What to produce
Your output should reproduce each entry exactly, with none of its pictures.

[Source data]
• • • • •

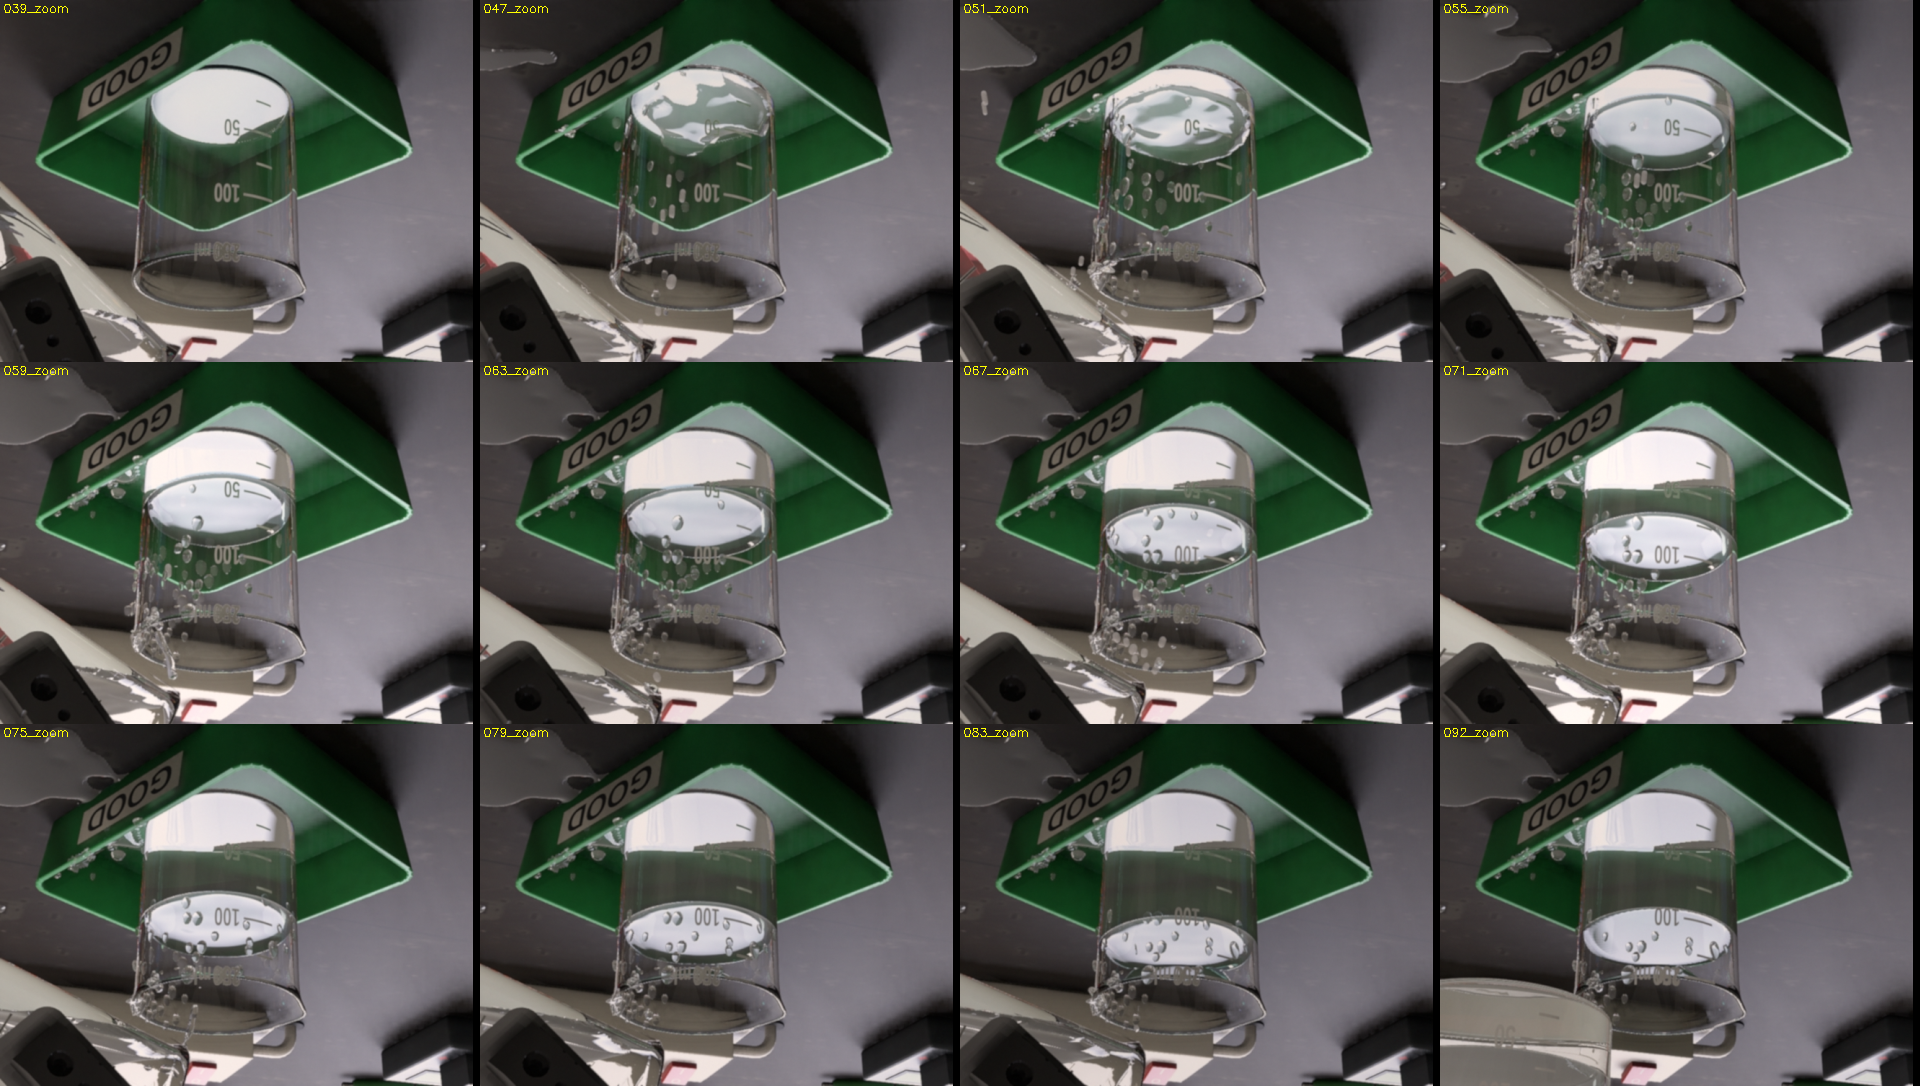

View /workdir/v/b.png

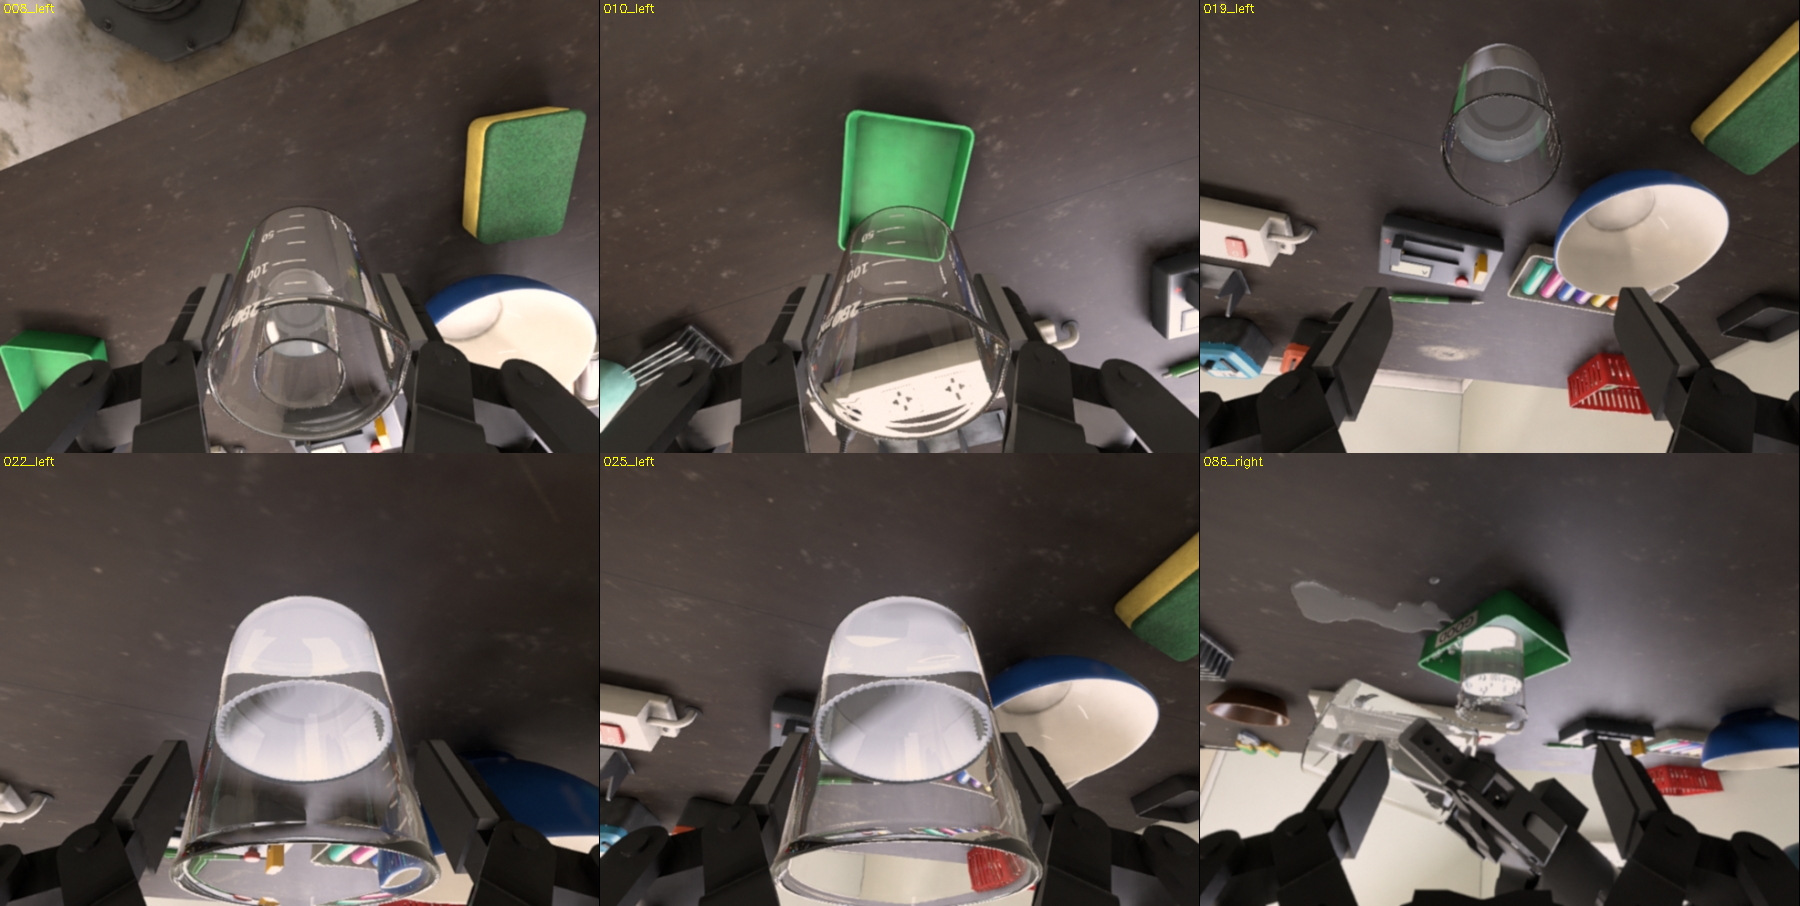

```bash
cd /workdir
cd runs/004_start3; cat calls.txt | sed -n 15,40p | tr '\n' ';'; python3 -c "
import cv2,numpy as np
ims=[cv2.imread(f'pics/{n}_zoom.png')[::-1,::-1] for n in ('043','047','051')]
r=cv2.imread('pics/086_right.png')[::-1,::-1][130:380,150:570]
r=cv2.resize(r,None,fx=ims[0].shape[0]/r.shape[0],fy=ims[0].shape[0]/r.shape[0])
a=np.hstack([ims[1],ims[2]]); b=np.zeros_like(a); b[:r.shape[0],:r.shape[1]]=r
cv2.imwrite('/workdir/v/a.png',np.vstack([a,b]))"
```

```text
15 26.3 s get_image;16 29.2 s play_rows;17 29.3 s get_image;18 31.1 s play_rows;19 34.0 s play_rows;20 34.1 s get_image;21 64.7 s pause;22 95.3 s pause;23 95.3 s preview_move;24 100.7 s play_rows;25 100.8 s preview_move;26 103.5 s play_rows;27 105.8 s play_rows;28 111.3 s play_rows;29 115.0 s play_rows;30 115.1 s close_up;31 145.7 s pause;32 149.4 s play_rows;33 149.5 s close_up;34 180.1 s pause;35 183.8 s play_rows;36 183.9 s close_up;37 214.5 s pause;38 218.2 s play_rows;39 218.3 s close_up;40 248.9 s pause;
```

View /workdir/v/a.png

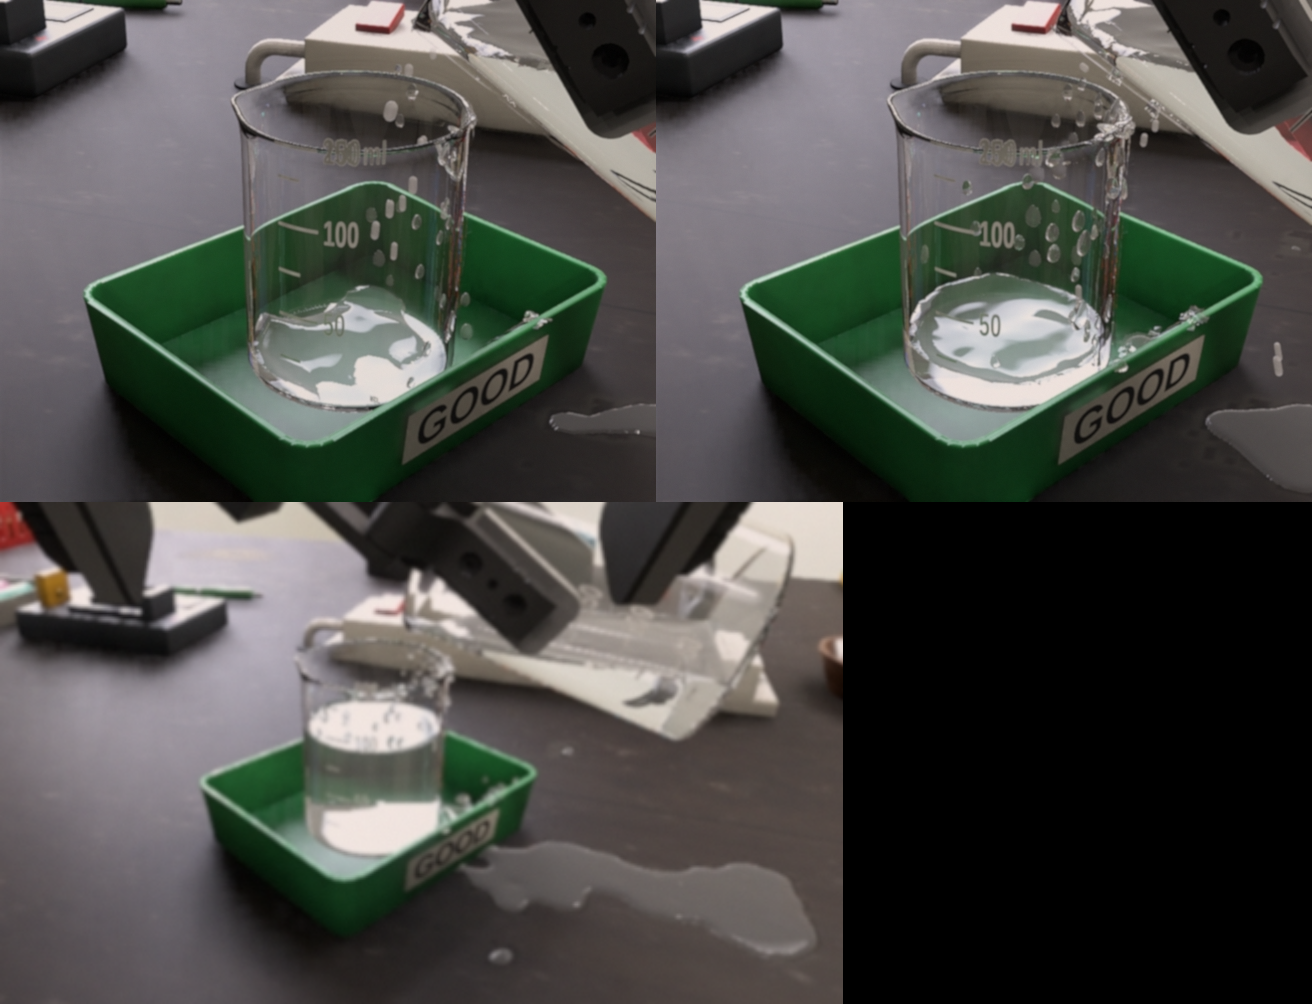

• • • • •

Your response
View /workdir/v/b.png


```bash
cd /workdir
cd runs/004_start3; cat calls.txt | sed -n 15,40p | tr '\n' ';'; python3 -c "
import cv2,numpy as np
ims=[cv2.imread(f'pics/{n}_zoom.png')[::-1,::-1] for n in ('043','047','051')]
r=cv2.imread('pics/086_right.png')[::-1,::-1][130:380,150:570]
r=cv2.resize(r,None,fx=ims[0].shape[0]/r.shape[0],fy=ims[0].shape[0]/r.shape[0])
a=np.hstack([ims[1],ims[2]]); b=np.zeros_like(a); b[:r.shape[0],:r.shape[1]]=r
cv2.imwrite('/workdir/v/a.png',np.vstack([a,b]))"
```

```text
15 26.3 s get_image;16 29.2 s play_rows;17 29.3 s get_image;18 31.1 s play_rows;19 34.0 s play_rows;20 34.1 s get_image;21 64.7 s pause;22 95.3 s pause;23 95.3 s preview_move;24 100.7 s play_rows;25 100.8 s preview_move;26 103.5 s play_rows;27 105.8 s play_rows;28 111.3 s play_rows;29 115.0 s play_rows;30 115.1 s close_up;31 145.7 s pause;32 149.4 s play_rows;33 149.5 s close_up;34 180.1 s pause;35 183.8 s play_rows;36 183.9 s close_up;37 214.5 s pause;38 218.2 s play_rows;39 218.3 s close_up;40 248.9 s pause;
```

View /workdir/v/a.png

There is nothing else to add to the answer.